Simultaneous phase control of Li2 wave packets in two electronic states

Abstract

State-selective phase control of rotational Li2 wave packets, prepared simultaneously in the E(1∑g+) electronic state by one photon absorption and the A(1∑u+) electronic state by resonant impulsive stimulated Raman scattering, is demonstrated. Following the initial population of a rovibrational launch state on the A electronic potential energy curve with a cw laser, a single sub-picosecond wave packet preparation pulse centered near 800 nm simultaneously creates a two-state rotational wave packet in the E state (νE=18, JE=23 and 25) and a three-state rotational wave packet in the A state (νA=15, JA=22, 24, and 26). A temporally delayed 800 nm probe pulse subsequently ionizes both electronic components of the wave packet to allow measurement of the time-dependent coherence in these two electronic states. Via phase manipulation of resonant transition frequencies contained within the preparation pulse, the phases of the E(18,25) and A(15,26) quantum states are either varied concurrently or individually controlled, whereas the phases of the other rovibronic states of the wave packet are in all cases held essentially constant.

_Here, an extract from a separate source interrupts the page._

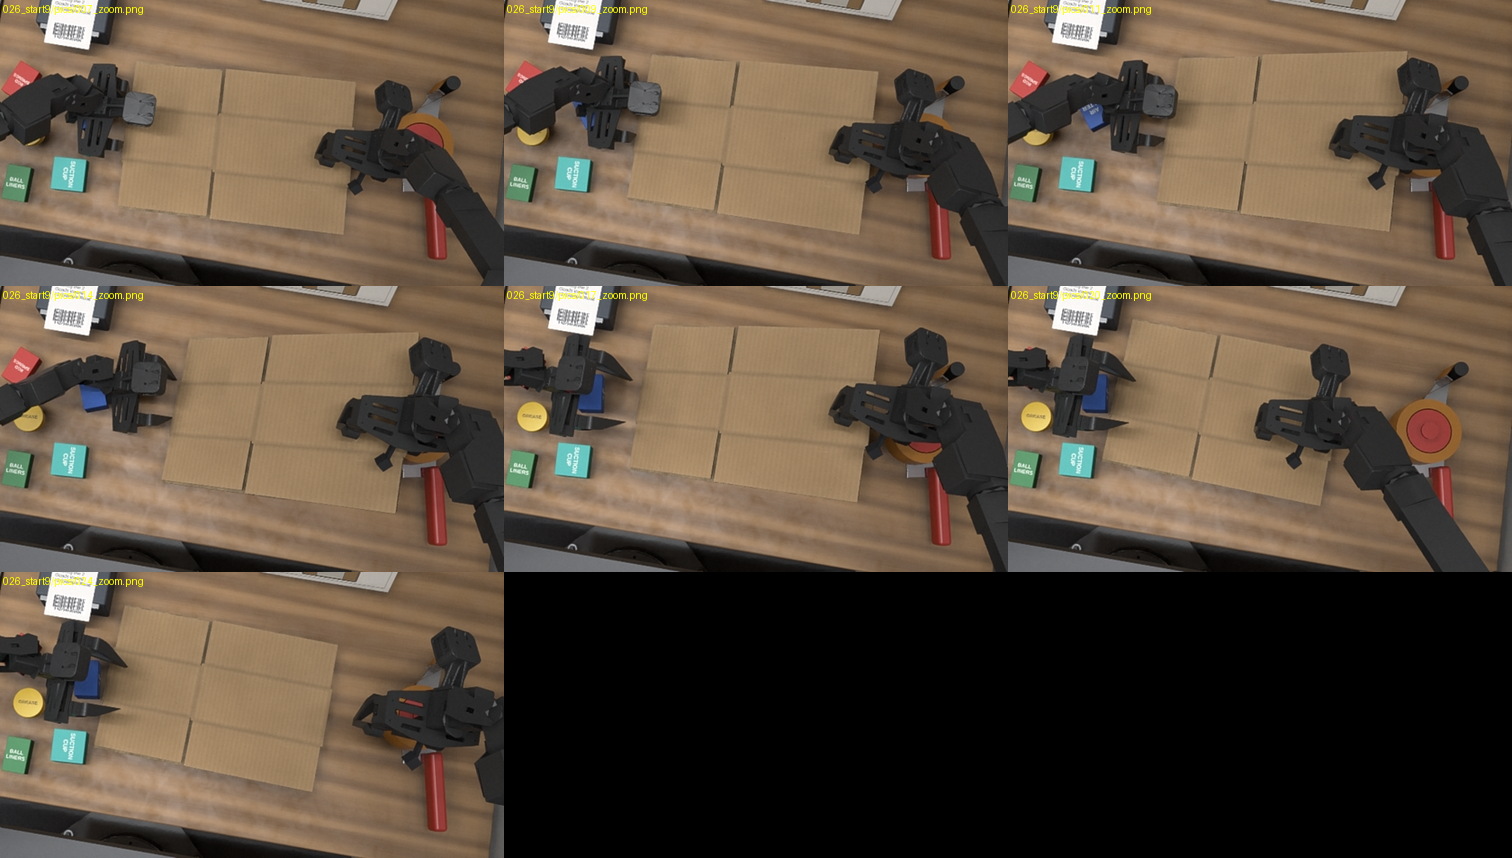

This phase manipulation is shown to be more complex than a simple additive effect involving the phases applied to the resonant frequencies. These experimental results are compared with the predictions of second order time-dependent perturbation theory. Although systematic discrepancies exist, most likely due to an additional phase introduced during the two-photon probe process, once these differences are accounted for, good agreement is found between experiment and perturbation theory.